Hirault primero saludó con un beso a una de las camareras y después se sentó a una mesa con mullidos almohadones respaldados por una de las paredes del bar y tres sillas del otro lado. Me senté en la barra y pedí un café grande al tiempo que Hirault recibía una cerveza de manos de la camarera y abría uno de sus libros. El espejo era perfecto para observar el movimiento de la puerta, y con un pequeño esfuerzo podía ver casi la totalidad de la mesa de Hirault.

Dos cafés míos y tres cervezas suyas más tarde, caí en la cuenta de que no tenía un libro ni nada para escribir y así fingir estar ocupado en otra cosa que no fuera observar al muchacho, que de a ratos parecía reparar en mi reflejo. Recordé que, en el bolso, entre la ropa de fútbol llevaba mi notebook. La retiré, la encendí y me dediqué a releer los papers de Cescu alternando con la visión de la mesa que estaba a mis espaldas.

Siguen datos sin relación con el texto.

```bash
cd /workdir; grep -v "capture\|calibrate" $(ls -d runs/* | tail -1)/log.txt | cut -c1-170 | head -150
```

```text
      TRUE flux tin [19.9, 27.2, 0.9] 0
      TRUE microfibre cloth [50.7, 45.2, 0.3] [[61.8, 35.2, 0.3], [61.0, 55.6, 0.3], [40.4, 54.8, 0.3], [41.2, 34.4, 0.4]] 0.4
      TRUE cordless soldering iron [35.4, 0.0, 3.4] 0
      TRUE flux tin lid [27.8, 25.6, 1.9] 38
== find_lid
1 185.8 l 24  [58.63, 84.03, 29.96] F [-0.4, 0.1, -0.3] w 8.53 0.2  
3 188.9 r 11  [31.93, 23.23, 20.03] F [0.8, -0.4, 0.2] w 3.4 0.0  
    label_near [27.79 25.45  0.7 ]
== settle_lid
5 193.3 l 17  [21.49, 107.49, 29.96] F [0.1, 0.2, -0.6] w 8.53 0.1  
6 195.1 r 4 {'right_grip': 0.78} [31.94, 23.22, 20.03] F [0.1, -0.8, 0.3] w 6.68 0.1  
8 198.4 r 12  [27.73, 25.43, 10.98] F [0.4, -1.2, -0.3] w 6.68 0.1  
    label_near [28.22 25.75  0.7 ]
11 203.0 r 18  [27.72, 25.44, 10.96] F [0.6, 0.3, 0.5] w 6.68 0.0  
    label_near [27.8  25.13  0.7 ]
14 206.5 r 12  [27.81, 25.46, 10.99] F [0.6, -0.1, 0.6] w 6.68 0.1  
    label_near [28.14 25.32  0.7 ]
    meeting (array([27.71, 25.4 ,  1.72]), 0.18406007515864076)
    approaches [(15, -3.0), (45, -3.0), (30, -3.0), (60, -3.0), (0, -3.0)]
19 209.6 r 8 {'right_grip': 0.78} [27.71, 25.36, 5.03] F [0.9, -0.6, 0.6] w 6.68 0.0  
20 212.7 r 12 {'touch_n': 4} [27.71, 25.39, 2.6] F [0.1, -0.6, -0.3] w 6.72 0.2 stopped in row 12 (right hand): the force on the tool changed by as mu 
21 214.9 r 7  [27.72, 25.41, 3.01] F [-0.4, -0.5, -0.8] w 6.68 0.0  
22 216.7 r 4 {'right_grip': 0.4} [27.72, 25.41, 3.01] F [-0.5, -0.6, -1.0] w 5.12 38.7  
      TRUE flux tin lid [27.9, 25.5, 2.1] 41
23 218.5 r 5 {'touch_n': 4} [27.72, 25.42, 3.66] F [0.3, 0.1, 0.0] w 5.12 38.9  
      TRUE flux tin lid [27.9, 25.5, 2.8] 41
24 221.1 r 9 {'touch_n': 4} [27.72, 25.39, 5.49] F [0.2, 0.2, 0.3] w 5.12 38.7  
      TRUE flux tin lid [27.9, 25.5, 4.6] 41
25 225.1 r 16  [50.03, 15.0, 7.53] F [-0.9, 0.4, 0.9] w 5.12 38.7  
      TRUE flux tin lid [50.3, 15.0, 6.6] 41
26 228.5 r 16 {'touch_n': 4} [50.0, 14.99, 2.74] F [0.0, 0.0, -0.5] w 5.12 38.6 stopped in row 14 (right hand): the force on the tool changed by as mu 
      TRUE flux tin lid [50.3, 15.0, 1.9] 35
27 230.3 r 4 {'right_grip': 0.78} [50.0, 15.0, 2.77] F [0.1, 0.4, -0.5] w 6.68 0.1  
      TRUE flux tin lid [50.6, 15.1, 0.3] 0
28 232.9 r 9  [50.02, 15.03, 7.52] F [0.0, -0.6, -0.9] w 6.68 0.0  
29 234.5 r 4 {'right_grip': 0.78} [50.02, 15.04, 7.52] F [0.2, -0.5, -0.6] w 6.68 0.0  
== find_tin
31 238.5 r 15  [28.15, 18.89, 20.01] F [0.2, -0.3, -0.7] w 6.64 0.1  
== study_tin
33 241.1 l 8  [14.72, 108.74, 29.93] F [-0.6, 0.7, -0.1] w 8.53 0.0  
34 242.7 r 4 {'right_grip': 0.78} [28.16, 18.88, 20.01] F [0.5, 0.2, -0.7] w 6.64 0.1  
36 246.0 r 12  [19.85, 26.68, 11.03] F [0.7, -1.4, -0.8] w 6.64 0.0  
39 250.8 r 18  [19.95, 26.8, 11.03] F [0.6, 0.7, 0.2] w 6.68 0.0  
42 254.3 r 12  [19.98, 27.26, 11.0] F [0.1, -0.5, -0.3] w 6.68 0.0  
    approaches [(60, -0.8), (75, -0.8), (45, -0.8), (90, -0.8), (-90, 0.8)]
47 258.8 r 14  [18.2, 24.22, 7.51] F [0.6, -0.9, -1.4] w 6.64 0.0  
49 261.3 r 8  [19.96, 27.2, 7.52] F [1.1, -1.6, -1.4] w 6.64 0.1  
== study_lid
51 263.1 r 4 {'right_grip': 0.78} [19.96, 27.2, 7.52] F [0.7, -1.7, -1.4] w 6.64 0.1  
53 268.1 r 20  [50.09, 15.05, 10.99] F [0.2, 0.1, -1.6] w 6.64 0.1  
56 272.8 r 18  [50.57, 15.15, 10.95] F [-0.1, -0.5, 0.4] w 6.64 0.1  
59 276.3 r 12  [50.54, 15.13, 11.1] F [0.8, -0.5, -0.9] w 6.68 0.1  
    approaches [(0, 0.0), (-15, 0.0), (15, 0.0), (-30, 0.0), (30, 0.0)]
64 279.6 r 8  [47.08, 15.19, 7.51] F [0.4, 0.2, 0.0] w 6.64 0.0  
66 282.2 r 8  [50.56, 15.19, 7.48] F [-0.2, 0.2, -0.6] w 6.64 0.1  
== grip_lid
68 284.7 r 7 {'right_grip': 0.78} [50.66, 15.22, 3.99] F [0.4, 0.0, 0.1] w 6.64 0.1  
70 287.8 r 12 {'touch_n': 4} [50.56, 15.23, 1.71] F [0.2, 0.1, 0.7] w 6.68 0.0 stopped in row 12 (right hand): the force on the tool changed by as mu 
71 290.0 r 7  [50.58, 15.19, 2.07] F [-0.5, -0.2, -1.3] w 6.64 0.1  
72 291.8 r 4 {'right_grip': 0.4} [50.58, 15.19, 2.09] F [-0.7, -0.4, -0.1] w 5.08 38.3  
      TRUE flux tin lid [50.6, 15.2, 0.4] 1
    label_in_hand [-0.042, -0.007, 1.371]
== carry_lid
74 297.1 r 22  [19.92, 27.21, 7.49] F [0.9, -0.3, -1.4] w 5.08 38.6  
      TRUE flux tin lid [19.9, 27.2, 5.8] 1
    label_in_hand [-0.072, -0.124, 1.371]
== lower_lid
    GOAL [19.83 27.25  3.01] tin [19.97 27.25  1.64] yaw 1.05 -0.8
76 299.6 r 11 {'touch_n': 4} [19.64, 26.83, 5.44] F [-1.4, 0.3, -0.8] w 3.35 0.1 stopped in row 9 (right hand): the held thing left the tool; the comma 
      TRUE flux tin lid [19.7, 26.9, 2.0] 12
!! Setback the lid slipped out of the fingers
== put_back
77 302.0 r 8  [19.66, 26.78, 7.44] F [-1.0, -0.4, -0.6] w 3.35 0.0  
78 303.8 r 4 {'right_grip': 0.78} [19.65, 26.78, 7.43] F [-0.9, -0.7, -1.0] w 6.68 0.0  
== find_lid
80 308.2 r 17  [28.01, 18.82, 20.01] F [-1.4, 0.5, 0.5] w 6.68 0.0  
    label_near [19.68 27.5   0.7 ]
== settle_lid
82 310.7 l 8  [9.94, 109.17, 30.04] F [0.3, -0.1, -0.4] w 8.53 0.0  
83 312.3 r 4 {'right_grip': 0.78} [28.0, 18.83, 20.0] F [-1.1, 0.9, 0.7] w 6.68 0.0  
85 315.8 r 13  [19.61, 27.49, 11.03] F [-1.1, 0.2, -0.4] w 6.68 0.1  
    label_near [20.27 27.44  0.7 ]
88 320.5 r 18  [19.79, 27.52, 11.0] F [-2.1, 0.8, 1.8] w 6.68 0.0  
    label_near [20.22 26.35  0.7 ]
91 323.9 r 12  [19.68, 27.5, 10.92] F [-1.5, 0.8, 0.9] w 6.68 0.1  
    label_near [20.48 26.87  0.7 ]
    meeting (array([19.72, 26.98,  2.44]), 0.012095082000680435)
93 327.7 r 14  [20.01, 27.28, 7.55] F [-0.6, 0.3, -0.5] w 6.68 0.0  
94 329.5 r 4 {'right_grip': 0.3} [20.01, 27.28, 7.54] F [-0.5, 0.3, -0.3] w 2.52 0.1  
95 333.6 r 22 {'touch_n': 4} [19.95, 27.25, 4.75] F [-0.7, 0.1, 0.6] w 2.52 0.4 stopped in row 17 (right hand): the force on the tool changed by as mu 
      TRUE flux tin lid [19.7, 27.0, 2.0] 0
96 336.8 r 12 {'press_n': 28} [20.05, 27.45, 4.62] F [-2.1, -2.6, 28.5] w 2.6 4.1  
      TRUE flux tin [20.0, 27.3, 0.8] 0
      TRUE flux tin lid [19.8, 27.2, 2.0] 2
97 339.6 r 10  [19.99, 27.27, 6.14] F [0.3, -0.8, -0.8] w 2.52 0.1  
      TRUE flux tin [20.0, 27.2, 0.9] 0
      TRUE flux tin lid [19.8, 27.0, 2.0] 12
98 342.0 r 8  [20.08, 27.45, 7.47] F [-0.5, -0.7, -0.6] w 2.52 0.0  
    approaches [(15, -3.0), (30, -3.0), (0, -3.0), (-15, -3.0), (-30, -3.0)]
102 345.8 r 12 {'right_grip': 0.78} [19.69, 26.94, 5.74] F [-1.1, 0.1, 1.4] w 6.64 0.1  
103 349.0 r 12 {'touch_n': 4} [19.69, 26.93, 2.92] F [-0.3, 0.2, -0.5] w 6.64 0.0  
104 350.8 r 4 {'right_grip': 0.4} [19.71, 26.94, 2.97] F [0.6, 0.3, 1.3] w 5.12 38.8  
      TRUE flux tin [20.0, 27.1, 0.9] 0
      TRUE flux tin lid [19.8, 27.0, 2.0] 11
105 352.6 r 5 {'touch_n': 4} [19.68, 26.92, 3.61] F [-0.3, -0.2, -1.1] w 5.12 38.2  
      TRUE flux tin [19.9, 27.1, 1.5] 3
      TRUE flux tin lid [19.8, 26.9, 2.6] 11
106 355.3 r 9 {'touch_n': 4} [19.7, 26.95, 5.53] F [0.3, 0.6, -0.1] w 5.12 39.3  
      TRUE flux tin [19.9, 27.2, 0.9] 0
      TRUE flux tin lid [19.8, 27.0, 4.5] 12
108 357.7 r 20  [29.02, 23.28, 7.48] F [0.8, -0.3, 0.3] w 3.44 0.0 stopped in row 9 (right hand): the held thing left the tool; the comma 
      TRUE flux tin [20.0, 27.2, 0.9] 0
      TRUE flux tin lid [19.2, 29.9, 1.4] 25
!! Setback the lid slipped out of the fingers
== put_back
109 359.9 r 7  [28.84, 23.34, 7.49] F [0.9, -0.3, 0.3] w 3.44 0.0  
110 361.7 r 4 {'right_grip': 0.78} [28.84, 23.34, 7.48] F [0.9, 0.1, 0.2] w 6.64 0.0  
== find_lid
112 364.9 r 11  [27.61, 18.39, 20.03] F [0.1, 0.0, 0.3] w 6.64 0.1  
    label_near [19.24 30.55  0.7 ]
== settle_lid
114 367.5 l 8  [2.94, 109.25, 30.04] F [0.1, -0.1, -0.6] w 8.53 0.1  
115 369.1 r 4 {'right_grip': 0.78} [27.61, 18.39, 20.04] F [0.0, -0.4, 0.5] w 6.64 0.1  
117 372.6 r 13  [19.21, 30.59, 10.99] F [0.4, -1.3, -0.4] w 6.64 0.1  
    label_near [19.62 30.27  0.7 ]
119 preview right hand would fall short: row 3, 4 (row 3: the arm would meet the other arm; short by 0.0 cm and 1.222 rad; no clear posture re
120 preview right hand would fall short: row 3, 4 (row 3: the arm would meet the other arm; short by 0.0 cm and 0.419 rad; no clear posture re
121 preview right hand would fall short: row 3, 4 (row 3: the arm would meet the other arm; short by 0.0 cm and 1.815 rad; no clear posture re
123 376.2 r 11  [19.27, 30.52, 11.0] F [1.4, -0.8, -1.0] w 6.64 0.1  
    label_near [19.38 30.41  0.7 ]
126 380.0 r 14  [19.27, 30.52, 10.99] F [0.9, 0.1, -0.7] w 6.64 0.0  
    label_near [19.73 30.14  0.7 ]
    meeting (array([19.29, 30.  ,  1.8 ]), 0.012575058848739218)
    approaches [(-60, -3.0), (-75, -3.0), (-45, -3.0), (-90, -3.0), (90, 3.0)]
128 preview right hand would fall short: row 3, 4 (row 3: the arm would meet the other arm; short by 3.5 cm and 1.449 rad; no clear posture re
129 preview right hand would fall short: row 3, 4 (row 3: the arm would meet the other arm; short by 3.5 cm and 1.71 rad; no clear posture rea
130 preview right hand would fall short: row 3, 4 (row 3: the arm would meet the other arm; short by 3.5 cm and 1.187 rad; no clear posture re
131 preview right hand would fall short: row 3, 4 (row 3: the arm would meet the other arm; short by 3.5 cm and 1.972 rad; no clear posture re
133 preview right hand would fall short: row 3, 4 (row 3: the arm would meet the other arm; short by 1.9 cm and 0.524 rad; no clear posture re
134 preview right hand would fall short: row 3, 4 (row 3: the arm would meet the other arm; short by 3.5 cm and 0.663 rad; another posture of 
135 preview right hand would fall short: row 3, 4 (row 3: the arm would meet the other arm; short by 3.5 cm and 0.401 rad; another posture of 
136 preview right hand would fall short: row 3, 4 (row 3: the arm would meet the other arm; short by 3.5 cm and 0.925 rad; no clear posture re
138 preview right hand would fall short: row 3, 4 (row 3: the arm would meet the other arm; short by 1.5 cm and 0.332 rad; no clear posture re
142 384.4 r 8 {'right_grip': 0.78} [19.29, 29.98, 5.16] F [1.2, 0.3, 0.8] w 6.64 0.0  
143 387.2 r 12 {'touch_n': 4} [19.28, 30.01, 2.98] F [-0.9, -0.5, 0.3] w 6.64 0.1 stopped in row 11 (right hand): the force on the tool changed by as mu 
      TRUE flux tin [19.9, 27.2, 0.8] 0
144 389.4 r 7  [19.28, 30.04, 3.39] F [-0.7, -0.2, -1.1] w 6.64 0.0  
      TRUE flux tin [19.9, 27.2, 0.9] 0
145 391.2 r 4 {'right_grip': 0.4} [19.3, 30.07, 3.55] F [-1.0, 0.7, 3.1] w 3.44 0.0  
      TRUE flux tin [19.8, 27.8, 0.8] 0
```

“Satellite cells are dormant progenitors located at the periphery of skeletal myofibers that can be triggered to proliferate for both self-renewal and differentiation into myogenic cells. In addition to anatomic location, satellite cells are typified by markers such as M-cadherin, Pax7, Myf5, and neural cell adhesion molecule-1. The Pax3 and Pax7 transcription factors play essential roles in the early specification, migration, and myogenic differentiation of satellite cells. In addition to muscle-committed satellite cells, multi-lineage stem cells encountered in embryonic, as well as adult, tissues exhibit myogenic potential in experimental conditions”, decía el texto de Martina justo en el momento en que tres hombres bien vestidos atravesaban el umbral de la doble puerta del bar y se acercaban a la mesa de Hirault. Él se incorporó al verlos, les estrechó la mano y los invitó a sentarse. Con un gesto torpe, y para no perder detalle, giré rápidamente mi cabeza hacia la mesa. La fuerza del movimiento fue acompañada por mi hombro, que empujó mi brazo, que desequilibró mi mano derecha y el café saltó de la taza empapándome la ropa. Fue inevitable pensar en el día que conocí a Boulard. Aunque de eso habían pasado varios meses, y ahora estaba en Harvard haciéndome el detective cazador de nazis. Pero, ¿era realmente un nazi ese muchacho que había visto con aquella hermosa mujer en el Science Center y que ahora, vestido como una estrella de rock, conversaba seriamente con esos tres hombres de traje en uno de los tantos bares cercanos a las escuelas de leyes y negocios?

Minutos más tarde, mientras yo seguía intentando quitar la mancha de café de mi camisa, los cuatro hombres de la mesa se incorporaron y se fueron. Rápidamente, pagué mi cuenta, guardé las cosas en el bolso y salí a la calle: ni rastros de ellos. Volví a entrar en el bar, y vi que sobre la mesa que había ocupado Hirault había un libro breve, escrito en inglés e impresión rústica, casi artesanal: “Los pro y los contra de la existencia de un tribunal internacional que pueda condenar los delitos de lesa humanidad”.

Me acerqué a la camarera que Hirault había saludado al entrar.

—Un cliente se olvidó este libro —dije, mostrándoselo.

—Si lo deja aquí…

—No, me gustaría entregárselo en persona. Soy abogado y querría saber dónde puedo comprar uno como éste. ¿Usted lo conoce? —mentí.

La chica acercó los ojos a la portada.

—No, yo estudio Artes Combinadas y…

—No, al cliente, digo. Era un muchacho vestido de negro, alto, que se sentó a esa mesa…

—René —dijo la mujer.

—Sí —dije, incapaz de contener mi ansiedad.

—Viene seguido acá. Estudia Derecho Internacional, según me dijo. Es francés.

—¿Y dónde puedo encontrarlo?

—No sabría decirle. ¿Quiere dejar el libro? Yo se lo entrego cuando vuelva.

—Por supuesto —respondí, entregándole el libro para no quedar como un ladrón y porque ella ya me había dado lo que necesitaba.

René Hirault. Francés. Donante de la cátedra de Losick. Abogado. Y nazi.

Boulard y Alex estarían orgullosos de mí.